Swift custom component:

struct EngagementComponent: Component {
    var engagementPoints: [String: SIMD3<Float>]
    var defaultEngagement: String
}

Corresponding USD representation:

#usda 1.0
def Xform "Entity"
{
    def RealityKitCustomComponent "EngagementComponent"
    {
        uniform token info:id = "MyApp.EngagementComponent"
        string defaultEngagement = "main"
        dictionary engagementPoints = {
            string main = "(0, 1, 0)"
            string secondary = "(1, 0, 0)"
        }
    }
}

Key points:

  • RealityKitCustomComponent is a USD Schema type
  • info:id identifies the corresponding Swift component type
  • Swift types such as dictionaries and arrays have corresponding USD representations
  • Custom component data coexists with geometry and other Prims in the USD hierarchy
  • Any USD authoring tool can edit this data directly

Core Takeaways

  • What to do: Add 3D product preview to e-commerce websites so users can view products in space.

  • Why it’s worth it: Safari’s <model> element makes embedding 3D content on web pages simple without WebGL development. USDZ format is consistently supported across Apple platforms.

  • How to start: Export product models as USDZ, embed with <model src="product.usdz"> on web pages, and provide a fallback image.

  • What to do: Adopt Display P3 color space in 3D content creation workflows.

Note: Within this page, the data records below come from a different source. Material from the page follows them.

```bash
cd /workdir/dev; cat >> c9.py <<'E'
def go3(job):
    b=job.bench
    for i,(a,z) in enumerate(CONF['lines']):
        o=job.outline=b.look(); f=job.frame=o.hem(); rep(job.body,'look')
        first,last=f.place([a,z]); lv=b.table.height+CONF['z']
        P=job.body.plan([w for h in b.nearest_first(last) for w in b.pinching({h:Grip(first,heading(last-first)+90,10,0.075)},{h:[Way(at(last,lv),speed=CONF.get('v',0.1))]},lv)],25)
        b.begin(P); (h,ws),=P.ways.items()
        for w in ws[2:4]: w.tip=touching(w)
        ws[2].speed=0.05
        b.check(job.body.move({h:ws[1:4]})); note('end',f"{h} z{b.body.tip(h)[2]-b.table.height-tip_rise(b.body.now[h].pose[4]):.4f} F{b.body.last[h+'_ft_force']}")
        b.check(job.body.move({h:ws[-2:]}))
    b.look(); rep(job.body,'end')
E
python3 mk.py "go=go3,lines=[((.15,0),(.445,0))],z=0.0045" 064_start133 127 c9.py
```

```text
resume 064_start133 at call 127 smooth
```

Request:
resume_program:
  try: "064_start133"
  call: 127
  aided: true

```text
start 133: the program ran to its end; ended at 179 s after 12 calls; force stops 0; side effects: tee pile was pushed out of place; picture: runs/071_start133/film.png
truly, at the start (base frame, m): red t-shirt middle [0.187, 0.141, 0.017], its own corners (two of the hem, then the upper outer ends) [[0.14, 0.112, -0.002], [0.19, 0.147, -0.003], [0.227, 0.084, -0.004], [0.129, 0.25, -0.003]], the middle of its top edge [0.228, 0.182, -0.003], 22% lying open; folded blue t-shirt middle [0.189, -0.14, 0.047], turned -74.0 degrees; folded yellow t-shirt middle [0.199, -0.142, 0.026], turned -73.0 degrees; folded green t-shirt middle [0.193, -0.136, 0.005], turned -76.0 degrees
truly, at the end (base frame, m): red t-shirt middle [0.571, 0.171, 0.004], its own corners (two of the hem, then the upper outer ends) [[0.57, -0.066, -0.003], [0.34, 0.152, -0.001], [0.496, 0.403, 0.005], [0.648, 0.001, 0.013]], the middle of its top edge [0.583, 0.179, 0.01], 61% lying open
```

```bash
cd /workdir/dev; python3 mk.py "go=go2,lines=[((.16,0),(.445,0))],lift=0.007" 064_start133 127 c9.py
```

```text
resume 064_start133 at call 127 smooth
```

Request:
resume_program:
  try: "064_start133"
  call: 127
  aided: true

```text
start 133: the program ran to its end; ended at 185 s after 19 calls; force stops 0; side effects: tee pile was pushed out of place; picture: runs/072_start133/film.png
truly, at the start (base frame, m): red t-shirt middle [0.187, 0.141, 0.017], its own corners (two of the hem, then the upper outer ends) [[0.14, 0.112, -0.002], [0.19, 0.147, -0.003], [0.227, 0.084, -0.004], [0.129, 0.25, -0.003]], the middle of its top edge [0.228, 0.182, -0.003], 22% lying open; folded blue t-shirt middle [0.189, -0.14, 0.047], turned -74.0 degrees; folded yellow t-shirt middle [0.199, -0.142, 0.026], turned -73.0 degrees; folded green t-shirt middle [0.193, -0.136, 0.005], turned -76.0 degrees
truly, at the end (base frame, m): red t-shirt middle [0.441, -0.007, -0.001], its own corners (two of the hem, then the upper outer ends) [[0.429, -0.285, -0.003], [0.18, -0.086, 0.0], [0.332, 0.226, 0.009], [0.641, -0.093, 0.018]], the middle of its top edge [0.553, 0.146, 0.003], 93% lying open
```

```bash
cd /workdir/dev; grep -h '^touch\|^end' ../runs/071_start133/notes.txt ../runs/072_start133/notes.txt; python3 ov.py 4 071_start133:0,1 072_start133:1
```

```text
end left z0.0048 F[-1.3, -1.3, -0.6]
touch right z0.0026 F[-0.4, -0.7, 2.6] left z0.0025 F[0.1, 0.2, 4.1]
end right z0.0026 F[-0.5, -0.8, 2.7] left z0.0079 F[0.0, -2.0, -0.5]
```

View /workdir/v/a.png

  • Why it’s worth it: Apple displays support Display P3; correctly tagged textures show more vivid, realistic colors. Avoid color shifts across devices.

  • How to start: Set project color space to Display P3 in tools like Blender and Maya, preserve color profiles when exporting textures, and verify final results in Reality Composer Pro.

  • What to do: Use USD composition to organize collaboration workflows for large 3D projects.

  • Why it’s worth it: USD references and composition let multiple people work in parallel on different scene parts, with changes automatically syncing to references. Reality Composer Pro directly supports this workflow.

  • How to start: Split scenes into reusable components (characters, props, environments), save each as a separate USD file, compose via references in the main scene, and assign team members to different components.

  • What to do: Create custom components for RealityKit apps and store component data in USD.

  • Why it’s worth it: The RealityKitCustomComponent Schema lets component data be edited and transported with USD scenes, without hardcoding in code.

  • How to start: Define a Swift struct conforming to the Component protocol, store data using the RealityKitCustomComponent Schema in USD files, and load and bind to entities at app launch.